Penn West Petroleum (NYSE:PWE) engages in on-shore oil and natural gas exploration and production activities. The company is focused on western Canada, encompassing approximately five million acres. The company is mainly engaged in acquiring, exploring, and developing petroleum and natural gas properties and related assets. The turnaround plan of the company is going well and the market is realizing the efforts of the company - the stock is up over 12% year-to-date despite the overall market going through a slowdown.
Penn West Asset Overview
Penn West generates the majority of its revenues from the production and sale of oil and NGLs. The company has excelled in the exploration and production with a primary area of focus in the Western Canadian region. The image below shows the revenue mix over the last three years.
Source: SEC Filings
Oil (both light and heavy) and natural gas liquids account for more than 86% of the company's revenues. The composition of the oil and natural gas liquids have been around 86% in total revenue over the last three years - there was a spike in 2012; however, that was mainly due to the natural gas revenues falling drastically. The production levels declined in the last year primarily due to non-core property dispositions in the same period. The image below shows the production levels over the last two years.
Source: SEC Filings
Moreover, the company has allocated a capital expenditures budget of $900 million for the current year which is concentrated on drilling 210 wells with 175 of them in the oil rich areas in the Cardium and Viking plays, the most resource rich areas in the region. These areas have strong growth potential for light oil reserve asset base, adding substantial power to the operational productivity of the company.

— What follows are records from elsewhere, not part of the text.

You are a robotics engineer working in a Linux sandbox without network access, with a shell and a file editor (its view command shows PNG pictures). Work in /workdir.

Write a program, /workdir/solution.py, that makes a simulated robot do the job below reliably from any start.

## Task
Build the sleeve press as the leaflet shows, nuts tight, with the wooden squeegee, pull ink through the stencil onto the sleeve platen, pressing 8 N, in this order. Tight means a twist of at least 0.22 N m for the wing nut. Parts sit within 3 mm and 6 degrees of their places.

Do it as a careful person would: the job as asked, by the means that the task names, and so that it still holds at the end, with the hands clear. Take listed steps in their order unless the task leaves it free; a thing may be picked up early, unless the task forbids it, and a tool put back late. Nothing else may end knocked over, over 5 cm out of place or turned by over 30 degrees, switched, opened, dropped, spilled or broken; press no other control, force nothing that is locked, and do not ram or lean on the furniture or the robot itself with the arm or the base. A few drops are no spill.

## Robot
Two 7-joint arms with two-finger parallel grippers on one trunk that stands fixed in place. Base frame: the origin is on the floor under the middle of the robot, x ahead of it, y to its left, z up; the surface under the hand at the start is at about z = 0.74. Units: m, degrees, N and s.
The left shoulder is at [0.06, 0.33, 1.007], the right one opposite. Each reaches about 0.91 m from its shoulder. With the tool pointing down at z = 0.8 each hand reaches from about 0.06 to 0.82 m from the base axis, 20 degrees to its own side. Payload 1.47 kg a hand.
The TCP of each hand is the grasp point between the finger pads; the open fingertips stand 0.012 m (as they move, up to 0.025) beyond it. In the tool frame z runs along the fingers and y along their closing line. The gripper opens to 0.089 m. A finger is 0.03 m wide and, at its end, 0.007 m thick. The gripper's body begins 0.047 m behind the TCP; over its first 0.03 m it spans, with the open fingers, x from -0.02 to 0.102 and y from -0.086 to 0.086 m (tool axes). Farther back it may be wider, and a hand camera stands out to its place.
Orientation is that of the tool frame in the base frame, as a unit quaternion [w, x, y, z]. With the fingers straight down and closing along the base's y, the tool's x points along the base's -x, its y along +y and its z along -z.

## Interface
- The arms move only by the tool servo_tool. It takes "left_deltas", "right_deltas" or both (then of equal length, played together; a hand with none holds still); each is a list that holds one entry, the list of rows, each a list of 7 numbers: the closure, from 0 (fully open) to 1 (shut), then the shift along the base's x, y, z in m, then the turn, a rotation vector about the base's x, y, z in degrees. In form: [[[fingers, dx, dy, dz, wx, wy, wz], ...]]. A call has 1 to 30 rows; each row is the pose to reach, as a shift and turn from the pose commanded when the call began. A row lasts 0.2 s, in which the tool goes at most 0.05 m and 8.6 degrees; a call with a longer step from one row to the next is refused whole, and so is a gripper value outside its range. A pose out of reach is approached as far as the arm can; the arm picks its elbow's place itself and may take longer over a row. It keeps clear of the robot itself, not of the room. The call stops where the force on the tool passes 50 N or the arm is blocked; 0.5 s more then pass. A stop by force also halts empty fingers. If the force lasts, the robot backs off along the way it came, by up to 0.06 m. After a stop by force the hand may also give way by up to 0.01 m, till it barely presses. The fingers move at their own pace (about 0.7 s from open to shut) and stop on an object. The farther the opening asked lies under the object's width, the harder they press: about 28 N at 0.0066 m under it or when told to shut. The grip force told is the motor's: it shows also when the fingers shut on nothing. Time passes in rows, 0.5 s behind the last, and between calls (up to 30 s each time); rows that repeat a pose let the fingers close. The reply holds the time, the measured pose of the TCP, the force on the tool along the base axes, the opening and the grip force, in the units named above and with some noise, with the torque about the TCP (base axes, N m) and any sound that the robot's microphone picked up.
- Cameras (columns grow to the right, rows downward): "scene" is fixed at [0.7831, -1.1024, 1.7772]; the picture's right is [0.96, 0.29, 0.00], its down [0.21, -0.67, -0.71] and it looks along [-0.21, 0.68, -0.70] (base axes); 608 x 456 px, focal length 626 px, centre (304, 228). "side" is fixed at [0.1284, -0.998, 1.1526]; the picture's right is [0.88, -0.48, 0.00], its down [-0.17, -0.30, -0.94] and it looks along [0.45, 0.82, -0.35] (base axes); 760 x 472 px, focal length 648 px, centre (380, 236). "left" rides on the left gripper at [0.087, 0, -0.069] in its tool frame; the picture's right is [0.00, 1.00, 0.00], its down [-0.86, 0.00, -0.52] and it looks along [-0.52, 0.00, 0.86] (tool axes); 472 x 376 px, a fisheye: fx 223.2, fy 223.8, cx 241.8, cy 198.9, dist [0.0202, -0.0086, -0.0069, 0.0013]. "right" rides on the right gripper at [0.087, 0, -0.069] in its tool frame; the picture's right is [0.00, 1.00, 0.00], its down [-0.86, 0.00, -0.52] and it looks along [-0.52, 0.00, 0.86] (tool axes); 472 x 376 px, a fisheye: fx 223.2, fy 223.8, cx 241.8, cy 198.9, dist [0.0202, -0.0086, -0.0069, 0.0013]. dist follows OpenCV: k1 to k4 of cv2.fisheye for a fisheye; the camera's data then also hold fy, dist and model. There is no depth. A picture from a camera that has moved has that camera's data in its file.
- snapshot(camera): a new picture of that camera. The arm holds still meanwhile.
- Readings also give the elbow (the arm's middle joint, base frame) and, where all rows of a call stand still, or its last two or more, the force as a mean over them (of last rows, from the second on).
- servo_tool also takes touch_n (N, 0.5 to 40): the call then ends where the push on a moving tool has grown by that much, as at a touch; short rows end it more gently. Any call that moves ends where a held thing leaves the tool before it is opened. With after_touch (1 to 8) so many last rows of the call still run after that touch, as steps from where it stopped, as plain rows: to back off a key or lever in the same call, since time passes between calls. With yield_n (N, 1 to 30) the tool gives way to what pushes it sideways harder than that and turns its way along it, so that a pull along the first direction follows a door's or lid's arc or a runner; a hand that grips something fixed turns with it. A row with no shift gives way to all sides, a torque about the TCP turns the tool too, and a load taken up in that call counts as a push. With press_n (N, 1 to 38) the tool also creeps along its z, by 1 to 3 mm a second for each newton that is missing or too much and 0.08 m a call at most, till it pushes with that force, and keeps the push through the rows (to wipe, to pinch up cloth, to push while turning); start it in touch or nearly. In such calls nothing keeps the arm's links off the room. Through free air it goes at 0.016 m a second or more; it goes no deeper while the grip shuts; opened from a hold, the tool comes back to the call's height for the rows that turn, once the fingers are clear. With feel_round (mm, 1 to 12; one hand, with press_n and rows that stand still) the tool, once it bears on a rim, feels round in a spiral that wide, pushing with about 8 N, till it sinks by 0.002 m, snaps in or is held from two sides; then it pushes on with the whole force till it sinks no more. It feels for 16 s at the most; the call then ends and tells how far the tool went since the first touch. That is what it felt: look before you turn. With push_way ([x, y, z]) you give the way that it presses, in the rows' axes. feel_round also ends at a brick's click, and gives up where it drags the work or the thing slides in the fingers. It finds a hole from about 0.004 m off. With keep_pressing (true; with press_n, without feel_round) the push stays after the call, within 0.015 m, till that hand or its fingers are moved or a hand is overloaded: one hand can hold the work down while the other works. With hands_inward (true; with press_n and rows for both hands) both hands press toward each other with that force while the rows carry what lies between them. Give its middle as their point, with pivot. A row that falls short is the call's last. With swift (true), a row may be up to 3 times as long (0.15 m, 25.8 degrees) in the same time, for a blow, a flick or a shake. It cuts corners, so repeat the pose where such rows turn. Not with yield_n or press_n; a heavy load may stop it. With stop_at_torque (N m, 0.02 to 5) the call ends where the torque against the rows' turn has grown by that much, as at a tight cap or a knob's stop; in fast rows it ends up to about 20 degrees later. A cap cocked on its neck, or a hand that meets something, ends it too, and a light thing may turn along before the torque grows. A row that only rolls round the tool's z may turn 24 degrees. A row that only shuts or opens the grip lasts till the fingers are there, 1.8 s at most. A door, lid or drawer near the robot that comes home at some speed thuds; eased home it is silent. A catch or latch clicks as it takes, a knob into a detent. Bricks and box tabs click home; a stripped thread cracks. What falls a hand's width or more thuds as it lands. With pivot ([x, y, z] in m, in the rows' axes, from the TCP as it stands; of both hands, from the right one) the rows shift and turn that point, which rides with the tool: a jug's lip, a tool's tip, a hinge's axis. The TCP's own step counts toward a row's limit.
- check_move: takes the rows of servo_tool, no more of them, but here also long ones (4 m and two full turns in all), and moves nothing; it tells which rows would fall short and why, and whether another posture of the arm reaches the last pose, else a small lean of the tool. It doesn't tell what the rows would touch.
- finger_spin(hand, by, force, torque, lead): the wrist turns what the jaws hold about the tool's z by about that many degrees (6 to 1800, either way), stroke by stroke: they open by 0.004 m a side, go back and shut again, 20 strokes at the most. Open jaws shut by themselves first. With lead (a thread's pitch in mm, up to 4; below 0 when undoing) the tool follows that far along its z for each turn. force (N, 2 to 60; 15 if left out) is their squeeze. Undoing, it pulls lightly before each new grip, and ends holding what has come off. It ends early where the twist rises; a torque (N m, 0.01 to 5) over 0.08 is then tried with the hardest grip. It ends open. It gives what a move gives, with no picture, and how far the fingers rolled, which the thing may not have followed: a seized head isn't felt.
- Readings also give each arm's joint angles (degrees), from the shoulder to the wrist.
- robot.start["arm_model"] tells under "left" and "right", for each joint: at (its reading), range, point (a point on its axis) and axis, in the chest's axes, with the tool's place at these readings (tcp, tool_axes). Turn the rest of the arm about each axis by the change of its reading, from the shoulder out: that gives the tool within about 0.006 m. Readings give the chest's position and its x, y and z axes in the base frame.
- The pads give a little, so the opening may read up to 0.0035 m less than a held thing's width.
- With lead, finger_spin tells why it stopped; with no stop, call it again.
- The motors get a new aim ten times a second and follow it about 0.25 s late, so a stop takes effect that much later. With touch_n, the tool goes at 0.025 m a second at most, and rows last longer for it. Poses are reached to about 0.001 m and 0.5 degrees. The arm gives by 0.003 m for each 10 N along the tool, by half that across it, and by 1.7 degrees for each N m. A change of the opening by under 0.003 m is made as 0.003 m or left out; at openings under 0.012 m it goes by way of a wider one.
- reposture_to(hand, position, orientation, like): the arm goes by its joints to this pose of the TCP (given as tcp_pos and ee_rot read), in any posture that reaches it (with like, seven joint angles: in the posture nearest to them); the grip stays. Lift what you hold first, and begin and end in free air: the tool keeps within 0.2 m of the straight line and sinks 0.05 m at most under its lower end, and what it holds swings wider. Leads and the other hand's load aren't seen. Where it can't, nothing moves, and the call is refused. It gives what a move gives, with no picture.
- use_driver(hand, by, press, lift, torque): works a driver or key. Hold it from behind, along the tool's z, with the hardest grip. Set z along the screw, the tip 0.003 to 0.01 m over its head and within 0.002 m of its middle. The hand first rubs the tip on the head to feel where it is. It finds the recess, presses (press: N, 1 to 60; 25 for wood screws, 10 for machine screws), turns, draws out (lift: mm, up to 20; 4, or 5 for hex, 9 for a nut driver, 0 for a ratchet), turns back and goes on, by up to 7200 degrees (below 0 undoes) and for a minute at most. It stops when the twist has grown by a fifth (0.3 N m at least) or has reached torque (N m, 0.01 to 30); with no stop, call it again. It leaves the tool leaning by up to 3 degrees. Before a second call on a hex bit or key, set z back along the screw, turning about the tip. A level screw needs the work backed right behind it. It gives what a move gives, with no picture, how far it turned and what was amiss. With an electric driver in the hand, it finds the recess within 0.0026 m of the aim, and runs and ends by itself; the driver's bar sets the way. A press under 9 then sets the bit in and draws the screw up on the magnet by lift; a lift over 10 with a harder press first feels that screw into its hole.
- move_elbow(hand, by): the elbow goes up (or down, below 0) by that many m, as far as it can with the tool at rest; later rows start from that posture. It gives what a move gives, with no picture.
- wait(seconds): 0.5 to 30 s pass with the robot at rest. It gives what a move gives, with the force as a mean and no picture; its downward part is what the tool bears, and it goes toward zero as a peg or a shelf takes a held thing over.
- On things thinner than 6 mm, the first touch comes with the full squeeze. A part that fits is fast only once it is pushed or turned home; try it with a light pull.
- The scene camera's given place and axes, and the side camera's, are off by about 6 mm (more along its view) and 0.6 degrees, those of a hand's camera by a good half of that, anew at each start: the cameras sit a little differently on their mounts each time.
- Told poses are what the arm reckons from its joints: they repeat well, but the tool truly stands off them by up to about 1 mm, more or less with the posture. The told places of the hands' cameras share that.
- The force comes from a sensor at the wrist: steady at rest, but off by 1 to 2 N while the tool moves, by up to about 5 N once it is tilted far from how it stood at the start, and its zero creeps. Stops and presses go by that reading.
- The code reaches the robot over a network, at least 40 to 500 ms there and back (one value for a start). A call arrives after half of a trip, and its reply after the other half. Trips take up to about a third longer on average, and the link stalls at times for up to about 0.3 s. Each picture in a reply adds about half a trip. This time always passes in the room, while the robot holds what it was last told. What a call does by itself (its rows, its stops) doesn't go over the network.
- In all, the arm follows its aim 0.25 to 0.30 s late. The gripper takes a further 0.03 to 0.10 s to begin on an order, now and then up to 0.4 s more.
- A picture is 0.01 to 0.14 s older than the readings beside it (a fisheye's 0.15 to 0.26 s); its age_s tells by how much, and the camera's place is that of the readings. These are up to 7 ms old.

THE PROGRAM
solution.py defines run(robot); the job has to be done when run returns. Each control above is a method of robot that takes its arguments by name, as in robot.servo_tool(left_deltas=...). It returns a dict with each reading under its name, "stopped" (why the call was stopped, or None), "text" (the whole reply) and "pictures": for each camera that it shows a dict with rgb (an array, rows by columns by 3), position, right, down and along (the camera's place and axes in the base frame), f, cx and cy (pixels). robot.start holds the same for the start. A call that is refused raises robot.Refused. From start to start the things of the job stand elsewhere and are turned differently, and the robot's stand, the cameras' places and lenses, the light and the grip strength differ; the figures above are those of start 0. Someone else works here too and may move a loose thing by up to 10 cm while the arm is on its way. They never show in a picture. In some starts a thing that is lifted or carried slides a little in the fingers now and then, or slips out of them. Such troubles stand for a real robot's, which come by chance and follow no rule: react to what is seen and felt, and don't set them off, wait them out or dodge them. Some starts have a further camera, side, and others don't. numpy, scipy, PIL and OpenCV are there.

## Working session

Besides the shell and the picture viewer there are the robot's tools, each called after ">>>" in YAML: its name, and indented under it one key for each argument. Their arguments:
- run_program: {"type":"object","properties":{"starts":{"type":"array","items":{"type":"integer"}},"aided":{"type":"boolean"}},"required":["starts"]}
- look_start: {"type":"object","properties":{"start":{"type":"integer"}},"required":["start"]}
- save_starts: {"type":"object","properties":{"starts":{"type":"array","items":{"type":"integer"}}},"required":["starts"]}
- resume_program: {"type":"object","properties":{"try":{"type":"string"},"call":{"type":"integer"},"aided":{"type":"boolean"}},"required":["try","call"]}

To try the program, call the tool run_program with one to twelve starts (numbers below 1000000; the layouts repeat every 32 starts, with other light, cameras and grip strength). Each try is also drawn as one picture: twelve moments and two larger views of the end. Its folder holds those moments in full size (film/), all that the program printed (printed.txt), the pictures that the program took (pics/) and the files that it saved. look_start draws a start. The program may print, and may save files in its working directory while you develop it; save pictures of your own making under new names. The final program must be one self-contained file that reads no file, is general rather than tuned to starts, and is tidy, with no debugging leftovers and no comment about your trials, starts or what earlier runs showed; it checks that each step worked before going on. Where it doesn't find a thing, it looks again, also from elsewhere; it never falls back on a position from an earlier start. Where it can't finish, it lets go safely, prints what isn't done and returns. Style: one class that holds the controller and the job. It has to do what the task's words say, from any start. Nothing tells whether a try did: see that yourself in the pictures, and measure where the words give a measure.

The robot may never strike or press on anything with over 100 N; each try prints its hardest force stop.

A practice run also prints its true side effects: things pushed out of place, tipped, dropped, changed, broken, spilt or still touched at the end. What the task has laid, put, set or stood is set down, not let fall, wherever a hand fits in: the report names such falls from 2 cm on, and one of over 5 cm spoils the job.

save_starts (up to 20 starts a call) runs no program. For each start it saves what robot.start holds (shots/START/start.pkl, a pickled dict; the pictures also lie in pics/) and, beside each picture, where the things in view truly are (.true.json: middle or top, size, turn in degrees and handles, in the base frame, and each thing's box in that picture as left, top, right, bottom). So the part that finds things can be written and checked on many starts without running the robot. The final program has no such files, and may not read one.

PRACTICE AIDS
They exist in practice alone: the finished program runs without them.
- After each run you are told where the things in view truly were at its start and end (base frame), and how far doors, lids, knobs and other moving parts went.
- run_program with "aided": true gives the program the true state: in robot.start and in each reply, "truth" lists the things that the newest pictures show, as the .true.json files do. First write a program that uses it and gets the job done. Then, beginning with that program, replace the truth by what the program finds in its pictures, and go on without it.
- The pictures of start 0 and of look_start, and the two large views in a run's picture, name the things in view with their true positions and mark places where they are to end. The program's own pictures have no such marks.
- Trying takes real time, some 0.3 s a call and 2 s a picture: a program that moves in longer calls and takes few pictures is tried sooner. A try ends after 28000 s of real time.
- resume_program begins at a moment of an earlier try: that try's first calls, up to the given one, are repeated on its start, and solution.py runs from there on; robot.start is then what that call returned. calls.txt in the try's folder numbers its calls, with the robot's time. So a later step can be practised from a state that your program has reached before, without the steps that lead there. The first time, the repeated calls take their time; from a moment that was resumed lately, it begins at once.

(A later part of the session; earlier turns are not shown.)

Penn West Turnaround Plan: Climax to the Growth Story
Penn West is one of the biggest oil and natural gas exploration and production companies in Canada. The company's massive operational ecosystem requires a lot of capital spending in order to pursue the future growth. Therefore, the management decided to introduce a turnaround plan in the last year, which includes restructuring the giant exploration and development company into a productive entity focusing only on the core assets. The company disposed of assets worth $661 million and decreased a considerable amount of debt from the balance sheet. The turnaround plan is having a dual positive impact on the company: first, it is allowing the company to get rid of the non-core assets and increase its operational efficiency. Second, it is allowing the company to enhance its balance sheet and increase the financial flexibility. After the turnaround plan, Penn West will be in a better position to grow by focusing on its core high-growth assets.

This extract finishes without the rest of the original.